L’ennui… c’est que je voulais être demoiselle d’honneur !
‘Demoiselle d’honneur ?? Mais…’
Paul
me dévisage comme s’il allait vomir.
‘Quoi ?’
‘Ben… c’est ta sœur qui doit être demoiselle d’hon…’
‘Je le serai avec elle !’
‘Mais…’
‘Tu veux pas que je mette cette robe à ton mariage,
c’est ça ? Pff !! T’es trop lourd, franchement ! Je croyais que
tu me comprenais enfin et…’
‘Non, non ! Tu t’habilles comme tu veux… C’est
juste que…’
‘Quoi ?’
‘Tu peux aussi porter cette robe en étant mon témoin…’
Mais
pourquoi il insiste pour que je sois témoin ?!?! Il y a pas plus ringard !
Moi, je veux être demoiselle d’honneur !!
‘T’as demandé à Till au moins, s’il voulait être ton
témoin ?’
‘Tu sais bien que non.’
‘Ben, pourquoi ? C’est ton pote – c’est lui qui
devrait être témoin ! Moi, je veux être demoiselle d’honneur !’
‘Mais la demoiselle d’honneur… reste auprès de la
mariée…’
‘Ben justement !’
‘Donc, tu veux pas être à mes côtés pour mon
mariage ?’
Et
merde ! Voilà qu’il est vexé !
‘Mais non ! c’est pas ça le souci : c’est
que moi, je veux être demoiselle d’honneur ! C’est plus symbolique, tu
comprends ? Le témoin, c’est un truc administratif. Alors que la demoiselle
d’honneur, c’est une sorte de mini mariée – qui lance des pétales de fleurs et
tout… Tu comprends ?’
Il
soupire comme si je lui demandais de m’acheter un yacht alors que j’ai le mal
de mer. Il a toujours du mal à me comprendre ; je le sens. Amy me rassure en
rappelant tous les progrès qu’il a fait pour m’accepter en tant que trans, et
elle a raison : il m’appelle par le prénom que je me suis choisi sans jamais
se tromper ; il m’a changé de lycée et a demandé au proviseur que je sois
inscrite sous le nom de Tanja Landers sur les listes des profs bien que mon nom
officiel reste Thomas Landers ; il a aussi accepté qu’on prenne
rendez-vous ensemble avec différents médecins pour se renseigner sur la chirurgie
esthétique – même s’il m’a fait promettre de ne plus prendre d’hormones en
cachette jusqu’à ce qu’on trouve une clinique qui lui serait assez « convenable »
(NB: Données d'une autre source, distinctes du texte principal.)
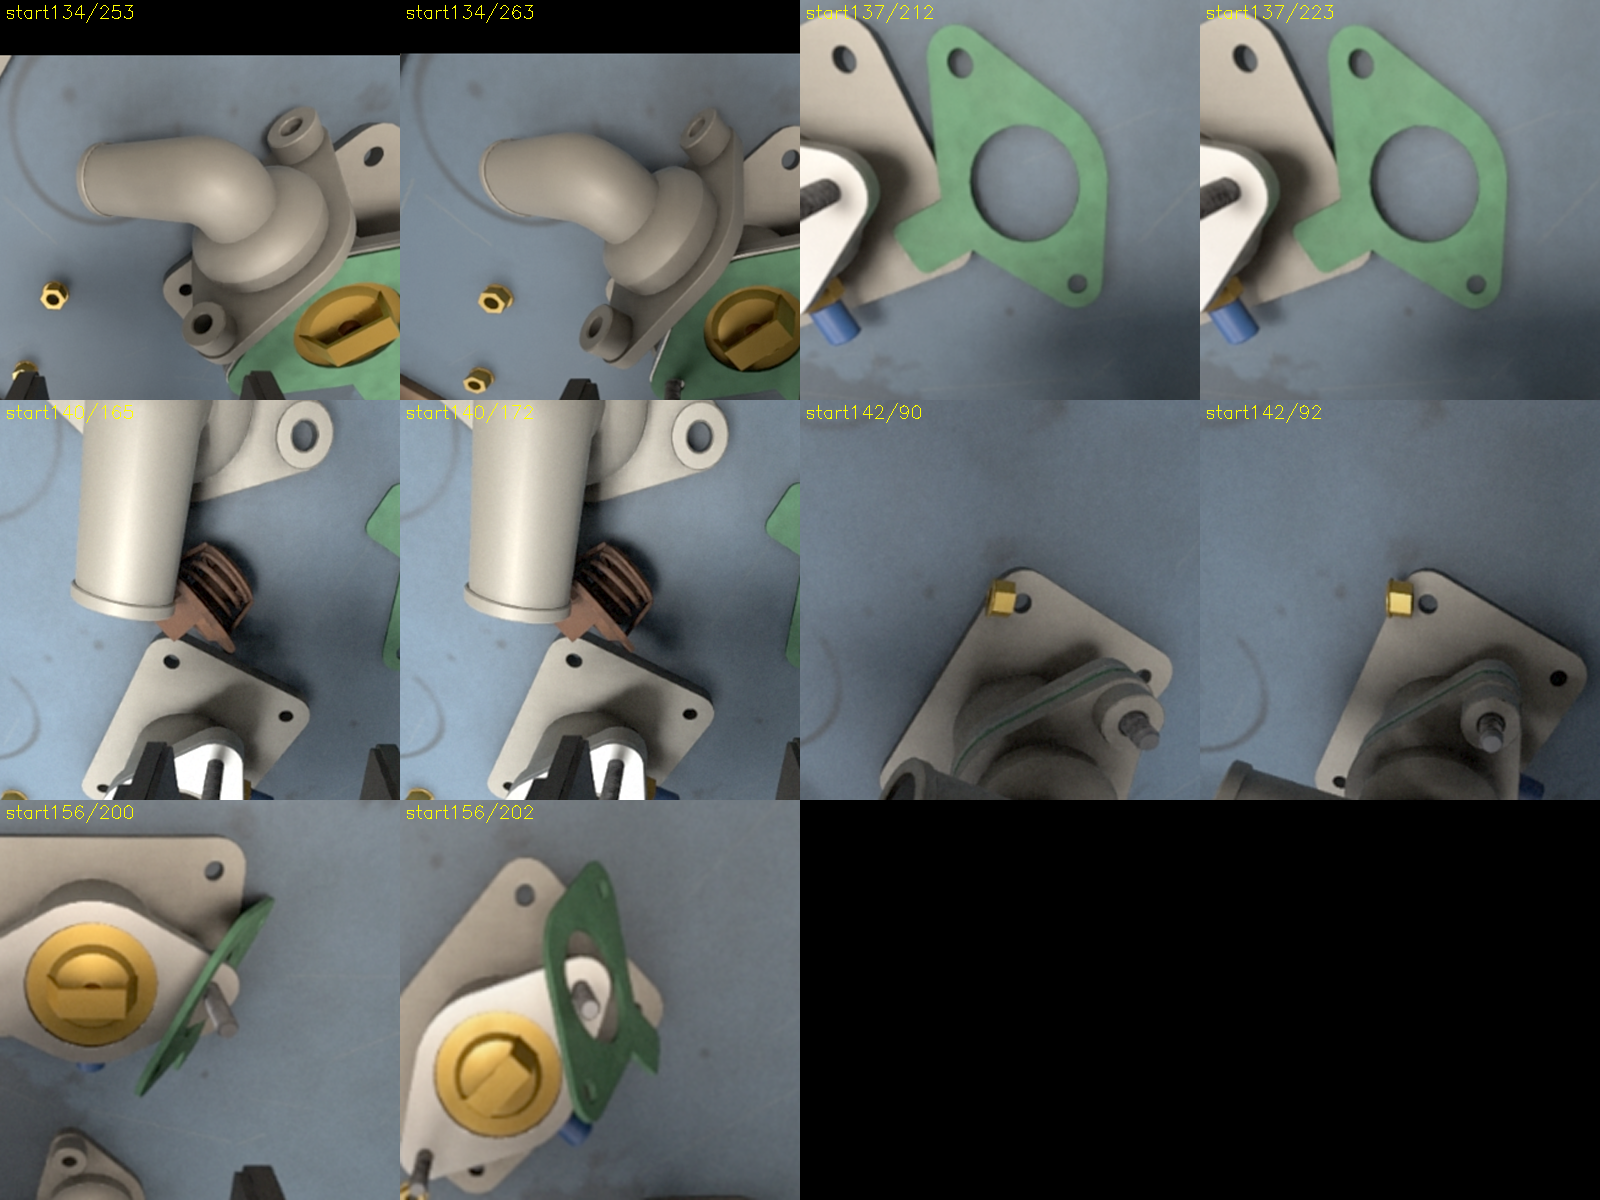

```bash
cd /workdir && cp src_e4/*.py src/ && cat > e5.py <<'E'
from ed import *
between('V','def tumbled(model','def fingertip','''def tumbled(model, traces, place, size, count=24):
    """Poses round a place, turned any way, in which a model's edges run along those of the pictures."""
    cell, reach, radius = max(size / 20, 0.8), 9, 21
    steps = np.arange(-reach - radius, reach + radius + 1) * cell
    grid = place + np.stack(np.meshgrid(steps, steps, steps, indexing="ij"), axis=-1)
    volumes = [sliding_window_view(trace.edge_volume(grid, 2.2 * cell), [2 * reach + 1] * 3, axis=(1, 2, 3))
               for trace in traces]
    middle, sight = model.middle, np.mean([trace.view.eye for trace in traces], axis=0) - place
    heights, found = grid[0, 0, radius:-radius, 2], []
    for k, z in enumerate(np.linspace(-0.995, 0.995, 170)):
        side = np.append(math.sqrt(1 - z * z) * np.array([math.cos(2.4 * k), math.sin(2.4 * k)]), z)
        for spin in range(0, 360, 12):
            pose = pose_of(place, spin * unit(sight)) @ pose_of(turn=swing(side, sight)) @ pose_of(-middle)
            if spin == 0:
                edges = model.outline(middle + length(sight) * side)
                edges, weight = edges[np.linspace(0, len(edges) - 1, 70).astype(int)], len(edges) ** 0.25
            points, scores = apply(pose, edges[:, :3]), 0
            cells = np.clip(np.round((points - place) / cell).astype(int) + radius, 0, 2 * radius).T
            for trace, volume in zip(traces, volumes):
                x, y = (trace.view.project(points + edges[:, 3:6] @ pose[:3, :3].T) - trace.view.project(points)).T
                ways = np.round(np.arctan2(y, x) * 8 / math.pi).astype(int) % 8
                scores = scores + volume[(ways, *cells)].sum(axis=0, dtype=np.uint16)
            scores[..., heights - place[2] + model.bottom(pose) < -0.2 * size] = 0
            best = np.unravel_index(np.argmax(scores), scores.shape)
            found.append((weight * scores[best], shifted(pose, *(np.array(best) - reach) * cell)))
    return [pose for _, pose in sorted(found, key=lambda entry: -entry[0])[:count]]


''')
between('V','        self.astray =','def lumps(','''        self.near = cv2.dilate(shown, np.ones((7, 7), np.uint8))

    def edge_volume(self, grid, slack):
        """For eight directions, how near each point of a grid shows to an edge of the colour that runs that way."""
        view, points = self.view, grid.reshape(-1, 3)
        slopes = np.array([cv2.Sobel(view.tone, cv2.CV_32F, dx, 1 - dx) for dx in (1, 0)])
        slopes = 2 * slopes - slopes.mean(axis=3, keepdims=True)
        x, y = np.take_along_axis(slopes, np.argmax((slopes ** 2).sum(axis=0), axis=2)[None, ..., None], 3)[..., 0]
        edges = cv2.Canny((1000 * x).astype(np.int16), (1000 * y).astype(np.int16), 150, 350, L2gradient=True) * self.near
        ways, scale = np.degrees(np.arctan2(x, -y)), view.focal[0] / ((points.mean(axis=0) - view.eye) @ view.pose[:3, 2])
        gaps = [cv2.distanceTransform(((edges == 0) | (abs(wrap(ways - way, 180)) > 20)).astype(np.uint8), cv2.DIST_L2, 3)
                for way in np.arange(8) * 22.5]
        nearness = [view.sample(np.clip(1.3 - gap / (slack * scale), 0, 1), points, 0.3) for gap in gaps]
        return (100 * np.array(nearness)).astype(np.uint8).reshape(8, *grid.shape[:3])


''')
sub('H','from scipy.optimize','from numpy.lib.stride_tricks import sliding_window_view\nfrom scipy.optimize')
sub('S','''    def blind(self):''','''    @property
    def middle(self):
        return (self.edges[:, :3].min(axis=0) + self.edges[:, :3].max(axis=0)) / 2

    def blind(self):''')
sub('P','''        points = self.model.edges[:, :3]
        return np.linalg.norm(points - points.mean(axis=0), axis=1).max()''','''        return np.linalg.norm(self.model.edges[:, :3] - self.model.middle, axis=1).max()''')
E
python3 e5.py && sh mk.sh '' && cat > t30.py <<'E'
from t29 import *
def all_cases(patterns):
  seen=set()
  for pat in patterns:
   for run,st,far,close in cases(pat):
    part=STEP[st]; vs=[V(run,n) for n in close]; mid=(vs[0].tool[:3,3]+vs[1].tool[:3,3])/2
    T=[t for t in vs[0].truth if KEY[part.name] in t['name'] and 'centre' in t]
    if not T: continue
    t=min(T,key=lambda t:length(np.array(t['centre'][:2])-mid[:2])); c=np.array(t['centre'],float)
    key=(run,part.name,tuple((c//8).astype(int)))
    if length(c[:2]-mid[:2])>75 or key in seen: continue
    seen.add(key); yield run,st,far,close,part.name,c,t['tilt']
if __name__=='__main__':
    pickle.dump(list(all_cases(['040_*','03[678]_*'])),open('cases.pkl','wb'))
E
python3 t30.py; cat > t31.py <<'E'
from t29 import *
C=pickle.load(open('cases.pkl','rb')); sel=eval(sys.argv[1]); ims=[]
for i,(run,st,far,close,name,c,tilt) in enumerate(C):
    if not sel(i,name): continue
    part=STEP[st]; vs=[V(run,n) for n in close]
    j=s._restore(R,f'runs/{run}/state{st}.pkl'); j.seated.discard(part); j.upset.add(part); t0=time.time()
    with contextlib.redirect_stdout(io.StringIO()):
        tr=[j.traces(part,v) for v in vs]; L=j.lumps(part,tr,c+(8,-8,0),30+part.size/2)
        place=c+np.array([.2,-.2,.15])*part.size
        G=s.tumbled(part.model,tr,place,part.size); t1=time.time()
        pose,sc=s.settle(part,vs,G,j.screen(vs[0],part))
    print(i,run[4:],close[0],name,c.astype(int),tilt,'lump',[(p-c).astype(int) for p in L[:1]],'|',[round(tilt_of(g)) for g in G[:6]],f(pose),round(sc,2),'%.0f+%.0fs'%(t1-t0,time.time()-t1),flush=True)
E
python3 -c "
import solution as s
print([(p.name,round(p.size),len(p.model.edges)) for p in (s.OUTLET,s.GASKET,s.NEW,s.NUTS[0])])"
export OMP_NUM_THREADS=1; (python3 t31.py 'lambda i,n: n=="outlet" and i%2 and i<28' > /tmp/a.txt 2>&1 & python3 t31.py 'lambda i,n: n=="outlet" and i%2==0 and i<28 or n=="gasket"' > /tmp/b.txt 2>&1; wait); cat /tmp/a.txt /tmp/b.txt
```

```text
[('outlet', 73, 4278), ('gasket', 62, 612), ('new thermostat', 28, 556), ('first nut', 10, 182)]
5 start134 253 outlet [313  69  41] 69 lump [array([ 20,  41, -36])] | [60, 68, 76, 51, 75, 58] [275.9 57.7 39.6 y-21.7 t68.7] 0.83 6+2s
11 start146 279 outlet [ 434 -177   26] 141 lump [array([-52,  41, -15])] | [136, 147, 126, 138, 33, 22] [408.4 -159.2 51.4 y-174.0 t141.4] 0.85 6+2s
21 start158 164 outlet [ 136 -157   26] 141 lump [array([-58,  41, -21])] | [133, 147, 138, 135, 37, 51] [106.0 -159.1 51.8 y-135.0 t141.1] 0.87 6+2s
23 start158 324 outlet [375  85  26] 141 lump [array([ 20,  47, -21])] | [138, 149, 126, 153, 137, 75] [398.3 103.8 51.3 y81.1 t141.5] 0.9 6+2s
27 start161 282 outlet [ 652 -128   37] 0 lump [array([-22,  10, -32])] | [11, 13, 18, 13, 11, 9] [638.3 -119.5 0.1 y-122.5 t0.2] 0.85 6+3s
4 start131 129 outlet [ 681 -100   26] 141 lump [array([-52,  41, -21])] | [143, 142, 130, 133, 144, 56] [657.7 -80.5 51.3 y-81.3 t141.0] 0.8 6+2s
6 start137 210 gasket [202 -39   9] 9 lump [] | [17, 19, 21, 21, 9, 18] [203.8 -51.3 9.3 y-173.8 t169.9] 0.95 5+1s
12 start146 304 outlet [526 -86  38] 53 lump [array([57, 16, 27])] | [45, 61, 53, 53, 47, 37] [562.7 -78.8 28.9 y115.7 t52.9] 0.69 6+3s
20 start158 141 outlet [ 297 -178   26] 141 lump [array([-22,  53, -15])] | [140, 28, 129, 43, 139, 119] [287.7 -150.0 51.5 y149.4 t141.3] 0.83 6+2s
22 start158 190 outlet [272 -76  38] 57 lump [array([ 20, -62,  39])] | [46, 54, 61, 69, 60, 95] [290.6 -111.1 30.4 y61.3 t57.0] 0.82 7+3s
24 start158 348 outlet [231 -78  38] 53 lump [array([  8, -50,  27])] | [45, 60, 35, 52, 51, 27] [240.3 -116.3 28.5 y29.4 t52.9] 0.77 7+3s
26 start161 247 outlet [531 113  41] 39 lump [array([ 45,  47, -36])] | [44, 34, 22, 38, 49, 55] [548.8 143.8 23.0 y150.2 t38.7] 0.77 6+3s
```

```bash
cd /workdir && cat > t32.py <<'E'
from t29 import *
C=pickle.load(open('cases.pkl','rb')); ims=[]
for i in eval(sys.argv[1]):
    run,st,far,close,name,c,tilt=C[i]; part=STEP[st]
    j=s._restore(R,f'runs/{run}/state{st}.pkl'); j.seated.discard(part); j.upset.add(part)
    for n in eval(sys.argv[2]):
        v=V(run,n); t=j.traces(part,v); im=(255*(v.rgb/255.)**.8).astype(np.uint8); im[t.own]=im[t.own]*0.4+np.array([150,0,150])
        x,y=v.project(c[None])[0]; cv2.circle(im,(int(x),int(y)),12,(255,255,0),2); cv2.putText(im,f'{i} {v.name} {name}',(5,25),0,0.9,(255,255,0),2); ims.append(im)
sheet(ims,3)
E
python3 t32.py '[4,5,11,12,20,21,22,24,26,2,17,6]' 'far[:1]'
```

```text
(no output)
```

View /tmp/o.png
pour prendre en charge ma transformation. Je me doute bien qu’en fait, il
cherche à gagner du temps mais Amy dit que c’est normal qu’il veuille retarder
le processus – qu’il a besoin de ce temps pour se faire à l’idée que je veuille
être une femme, et que même si c’est dommage de rater le moment propice de ma puberté
pour commencer la transformation, je ne dois pas oublier que ce que je cherche,
c’est plus qu’une transformation physique, c’est une reconnaissance ; et
elle doit commencer par l’accord de mon père. Si son regard change, beaucoup de
changements que je désire seront effectifs ; ils auront plus de sens…
Tout
ça pour dire que ça me fait chier de toujours devoir batailler avec mon père sur
des trucs qui lui semblent futiles mais qui sont extrêmement importants pour moi
– toujours difficile de rétablir une communication entre moi et lui :
c’est limite, parfois, j’ai l’impression que c’est, pour lui, une épreuve
titanesque car il ne comprend pas ce qui me tient à cœur… et moi, même avec
tous les efforts du monde, je ne comprends pas ce qui lui tient à cœur.
‘Ecoute Paul…’
Je le vois froncer les
sourcils. L’appeler Paul est devenu un tel réflexe que je ne m’en rends même
plus compte, mais pour lui, cela fait toujours aussi mal.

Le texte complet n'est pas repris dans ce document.